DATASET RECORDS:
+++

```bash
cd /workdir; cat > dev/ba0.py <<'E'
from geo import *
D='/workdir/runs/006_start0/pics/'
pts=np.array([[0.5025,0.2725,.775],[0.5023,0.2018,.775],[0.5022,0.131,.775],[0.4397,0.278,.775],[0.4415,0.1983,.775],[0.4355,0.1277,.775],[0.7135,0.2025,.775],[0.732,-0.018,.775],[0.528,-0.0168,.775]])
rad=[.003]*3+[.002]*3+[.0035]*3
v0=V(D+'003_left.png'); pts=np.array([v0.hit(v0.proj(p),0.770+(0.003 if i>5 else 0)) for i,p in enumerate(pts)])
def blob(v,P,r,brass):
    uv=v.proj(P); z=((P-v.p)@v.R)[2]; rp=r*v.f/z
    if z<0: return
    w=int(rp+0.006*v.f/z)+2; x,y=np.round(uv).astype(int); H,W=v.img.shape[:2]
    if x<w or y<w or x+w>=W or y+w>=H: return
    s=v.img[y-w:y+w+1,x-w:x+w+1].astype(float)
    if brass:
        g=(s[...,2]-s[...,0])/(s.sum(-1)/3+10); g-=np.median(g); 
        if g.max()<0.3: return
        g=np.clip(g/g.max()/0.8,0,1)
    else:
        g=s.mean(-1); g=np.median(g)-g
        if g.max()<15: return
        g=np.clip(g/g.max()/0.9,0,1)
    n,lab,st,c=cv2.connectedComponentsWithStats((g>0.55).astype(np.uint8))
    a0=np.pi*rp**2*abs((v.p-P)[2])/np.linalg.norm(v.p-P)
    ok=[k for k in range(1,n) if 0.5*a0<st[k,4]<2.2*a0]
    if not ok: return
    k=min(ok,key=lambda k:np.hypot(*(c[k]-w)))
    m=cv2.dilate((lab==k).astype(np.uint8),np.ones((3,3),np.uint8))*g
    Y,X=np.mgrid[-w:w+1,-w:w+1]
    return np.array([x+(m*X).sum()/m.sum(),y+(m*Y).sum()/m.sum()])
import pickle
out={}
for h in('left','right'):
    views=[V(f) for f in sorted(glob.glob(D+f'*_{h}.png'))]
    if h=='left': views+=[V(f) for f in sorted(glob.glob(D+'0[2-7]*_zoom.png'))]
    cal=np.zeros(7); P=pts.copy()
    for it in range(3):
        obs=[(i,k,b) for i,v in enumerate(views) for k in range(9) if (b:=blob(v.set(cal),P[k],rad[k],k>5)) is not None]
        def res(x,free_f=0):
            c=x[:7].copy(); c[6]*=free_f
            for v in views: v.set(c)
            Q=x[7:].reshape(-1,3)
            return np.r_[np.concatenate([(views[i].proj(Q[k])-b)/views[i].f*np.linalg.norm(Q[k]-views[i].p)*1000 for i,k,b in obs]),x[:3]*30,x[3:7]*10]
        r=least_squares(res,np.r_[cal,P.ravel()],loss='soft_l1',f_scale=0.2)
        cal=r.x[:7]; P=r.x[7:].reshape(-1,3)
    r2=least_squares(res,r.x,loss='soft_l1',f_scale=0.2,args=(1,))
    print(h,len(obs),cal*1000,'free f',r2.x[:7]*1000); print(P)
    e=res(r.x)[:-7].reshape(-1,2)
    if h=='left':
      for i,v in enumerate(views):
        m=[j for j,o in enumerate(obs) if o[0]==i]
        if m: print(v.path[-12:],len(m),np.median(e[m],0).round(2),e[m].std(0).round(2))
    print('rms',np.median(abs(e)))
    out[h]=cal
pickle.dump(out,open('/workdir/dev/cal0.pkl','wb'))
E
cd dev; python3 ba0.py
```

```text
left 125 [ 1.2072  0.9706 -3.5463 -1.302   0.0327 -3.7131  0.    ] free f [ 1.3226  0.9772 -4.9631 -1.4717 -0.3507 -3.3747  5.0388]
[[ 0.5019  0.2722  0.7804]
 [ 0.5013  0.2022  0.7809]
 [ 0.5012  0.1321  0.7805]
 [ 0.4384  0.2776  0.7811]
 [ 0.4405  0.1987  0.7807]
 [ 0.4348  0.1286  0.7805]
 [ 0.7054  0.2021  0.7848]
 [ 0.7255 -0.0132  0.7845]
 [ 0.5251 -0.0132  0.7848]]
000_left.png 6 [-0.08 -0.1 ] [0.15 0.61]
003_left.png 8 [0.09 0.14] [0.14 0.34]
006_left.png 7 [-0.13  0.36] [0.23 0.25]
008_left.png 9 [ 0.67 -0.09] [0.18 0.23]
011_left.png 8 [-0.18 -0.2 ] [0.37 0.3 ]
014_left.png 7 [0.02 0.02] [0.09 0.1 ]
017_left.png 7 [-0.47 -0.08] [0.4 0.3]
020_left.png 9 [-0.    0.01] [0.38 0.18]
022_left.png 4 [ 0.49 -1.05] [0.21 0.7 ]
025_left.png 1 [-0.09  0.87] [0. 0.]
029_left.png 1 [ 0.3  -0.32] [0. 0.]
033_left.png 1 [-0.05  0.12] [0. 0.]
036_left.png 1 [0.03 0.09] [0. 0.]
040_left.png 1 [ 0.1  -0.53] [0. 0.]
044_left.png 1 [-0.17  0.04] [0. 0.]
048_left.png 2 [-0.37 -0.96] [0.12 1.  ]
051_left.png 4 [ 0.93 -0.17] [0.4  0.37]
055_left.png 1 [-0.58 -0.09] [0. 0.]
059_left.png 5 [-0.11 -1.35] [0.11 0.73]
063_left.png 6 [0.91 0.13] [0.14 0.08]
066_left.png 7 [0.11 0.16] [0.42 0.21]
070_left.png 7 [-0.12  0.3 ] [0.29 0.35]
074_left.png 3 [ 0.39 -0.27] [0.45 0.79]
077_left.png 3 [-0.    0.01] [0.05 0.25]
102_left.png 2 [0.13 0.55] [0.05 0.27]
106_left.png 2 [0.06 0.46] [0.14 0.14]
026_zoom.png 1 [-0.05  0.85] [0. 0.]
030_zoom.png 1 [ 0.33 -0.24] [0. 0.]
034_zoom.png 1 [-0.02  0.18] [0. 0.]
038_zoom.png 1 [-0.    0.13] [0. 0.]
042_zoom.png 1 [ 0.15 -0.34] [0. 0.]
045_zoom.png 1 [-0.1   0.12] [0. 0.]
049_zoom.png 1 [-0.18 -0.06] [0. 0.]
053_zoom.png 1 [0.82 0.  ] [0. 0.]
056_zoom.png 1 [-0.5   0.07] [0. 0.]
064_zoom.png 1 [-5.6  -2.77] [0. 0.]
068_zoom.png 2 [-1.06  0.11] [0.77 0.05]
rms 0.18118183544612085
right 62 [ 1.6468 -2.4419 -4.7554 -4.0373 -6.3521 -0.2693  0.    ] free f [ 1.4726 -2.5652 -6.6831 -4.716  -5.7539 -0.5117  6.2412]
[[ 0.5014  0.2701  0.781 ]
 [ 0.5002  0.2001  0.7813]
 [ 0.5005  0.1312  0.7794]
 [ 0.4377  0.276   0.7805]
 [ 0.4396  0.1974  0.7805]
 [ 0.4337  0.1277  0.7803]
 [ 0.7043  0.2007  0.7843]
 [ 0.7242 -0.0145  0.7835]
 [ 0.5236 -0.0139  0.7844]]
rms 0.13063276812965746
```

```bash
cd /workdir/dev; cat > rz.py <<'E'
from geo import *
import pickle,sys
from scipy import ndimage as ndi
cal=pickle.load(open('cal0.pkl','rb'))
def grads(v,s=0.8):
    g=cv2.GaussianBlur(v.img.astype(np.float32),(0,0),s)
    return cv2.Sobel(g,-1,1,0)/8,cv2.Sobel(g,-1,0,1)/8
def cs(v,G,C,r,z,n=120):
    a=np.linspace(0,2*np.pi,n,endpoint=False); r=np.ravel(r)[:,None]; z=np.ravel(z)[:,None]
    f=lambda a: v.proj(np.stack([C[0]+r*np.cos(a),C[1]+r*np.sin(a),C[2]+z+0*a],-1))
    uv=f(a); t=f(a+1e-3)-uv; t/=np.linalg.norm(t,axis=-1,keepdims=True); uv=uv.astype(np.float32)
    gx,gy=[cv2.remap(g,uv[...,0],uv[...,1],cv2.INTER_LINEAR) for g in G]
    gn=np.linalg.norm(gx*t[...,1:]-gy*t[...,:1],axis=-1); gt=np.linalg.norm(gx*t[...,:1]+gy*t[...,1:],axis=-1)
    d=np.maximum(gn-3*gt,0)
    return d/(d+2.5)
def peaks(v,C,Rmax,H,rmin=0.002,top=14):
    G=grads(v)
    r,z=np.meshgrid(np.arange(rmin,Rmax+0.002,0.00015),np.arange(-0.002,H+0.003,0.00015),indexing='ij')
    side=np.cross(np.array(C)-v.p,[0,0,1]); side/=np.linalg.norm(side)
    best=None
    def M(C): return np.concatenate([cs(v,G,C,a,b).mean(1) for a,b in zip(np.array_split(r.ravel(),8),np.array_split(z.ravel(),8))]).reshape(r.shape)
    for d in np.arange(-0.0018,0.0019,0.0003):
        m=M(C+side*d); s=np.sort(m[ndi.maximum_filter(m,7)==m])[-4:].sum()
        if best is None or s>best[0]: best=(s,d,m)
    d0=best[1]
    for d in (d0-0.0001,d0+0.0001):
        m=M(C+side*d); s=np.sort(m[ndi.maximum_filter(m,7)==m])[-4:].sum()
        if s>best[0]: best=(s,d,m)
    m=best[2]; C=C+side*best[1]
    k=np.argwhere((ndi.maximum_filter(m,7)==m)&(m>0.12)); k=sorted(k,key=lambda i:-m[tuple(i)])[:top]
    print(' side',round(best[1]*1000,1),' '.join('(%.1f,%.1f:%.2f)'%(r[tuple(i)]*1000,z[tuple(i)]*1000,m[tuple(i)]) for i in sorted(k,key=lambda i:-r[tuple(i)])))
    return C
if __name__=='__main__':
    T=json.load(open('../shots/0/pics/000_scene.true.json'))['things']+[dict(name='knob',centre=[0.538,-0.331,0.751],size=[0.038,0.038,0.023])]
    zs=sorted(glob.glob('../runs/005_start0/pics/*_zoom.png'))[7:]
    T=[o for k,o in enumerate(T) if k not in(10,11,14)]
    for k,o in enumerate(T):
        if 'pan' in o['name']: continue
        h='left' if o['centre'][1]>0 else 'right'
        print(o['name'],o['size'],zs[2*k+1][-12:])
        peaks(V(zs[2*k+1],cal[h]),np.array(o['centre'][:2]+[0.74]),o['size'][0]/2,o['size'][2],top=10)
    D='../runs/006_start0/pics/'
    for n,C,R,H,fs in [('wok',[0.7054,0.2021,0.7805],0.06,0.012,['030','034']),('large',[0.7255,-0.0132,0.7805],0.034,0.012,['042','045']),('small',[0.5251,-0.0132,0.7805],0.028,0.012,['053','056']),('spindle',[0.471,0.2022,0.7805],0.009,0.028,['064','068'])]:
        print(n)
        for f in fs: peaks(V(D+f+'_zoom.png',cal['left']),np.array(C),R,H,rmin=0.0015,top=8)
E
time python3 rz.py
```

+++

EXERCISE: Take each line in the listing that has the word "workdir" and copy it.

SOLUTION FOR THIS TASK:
cd /workdir; cat > dev/ba0.py <<'E'
D='/workdir/runs/006_start0/pics/'
pickle.dump(out,open('/workdir/dev/cal0.pkl','wb'))
cd /workdir/dev; cat > rz.py <<'E'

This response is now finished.